Me, nothing. But let me tell you how I learned of this author, and moreover why I intend to read him ASAP.
I have picked up a book by Ernest Himingway which purports to be nearly-nonfiction. (My Hemingway is to round out the fact I haven't read him before, and especially to offset my recent sci-fi indulgences such as Opar and Gateway.)
In this book, Green Hills of Africa, Hemingway, speaking as himself, tells a guest his opinions on American literature, naming many authors and titles. At one point he explicitly says that the best American authors are... drum roll please...Mark Twain, Henry James, and Stephen Crane. Well, that took me a bit by suprise. I'm quite familiar with Twain, and have a passing familiarity with Henry James (although good, I hadn't expected him to be ranked as an "American best"). But Stephen Crane was a new one to me. Ichabod Crane, perhaps, but Stephen?
With a little internet research, I see he is the Red Badge of Courage guy. Ah, so I have heard of him, or rather his work.
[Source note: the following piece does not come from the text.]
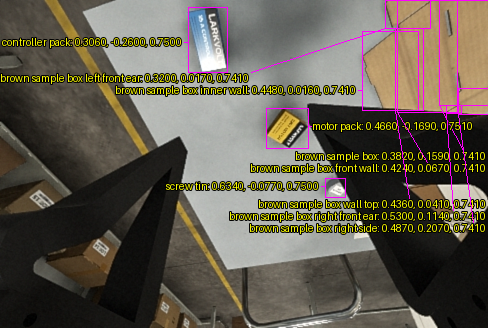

However, I am told by Hemingway his best two are The Blue Hotel and The Open Boat.
Hemingway also mentions Valéry as one of the best non-English authors. I assume he meant Paul Valéry from his Wikipedia fame. That's one of my next missions. Hey, I have made progress on my to-do list.
He also listed Huckleberry Finn as the best American book, or at least never surpassed. He suggests that the reader skip the ending of the book, though, putting it down once the slave Jim has been recaptured, as I recall. This isn't such a suprise, although it continues to impress me.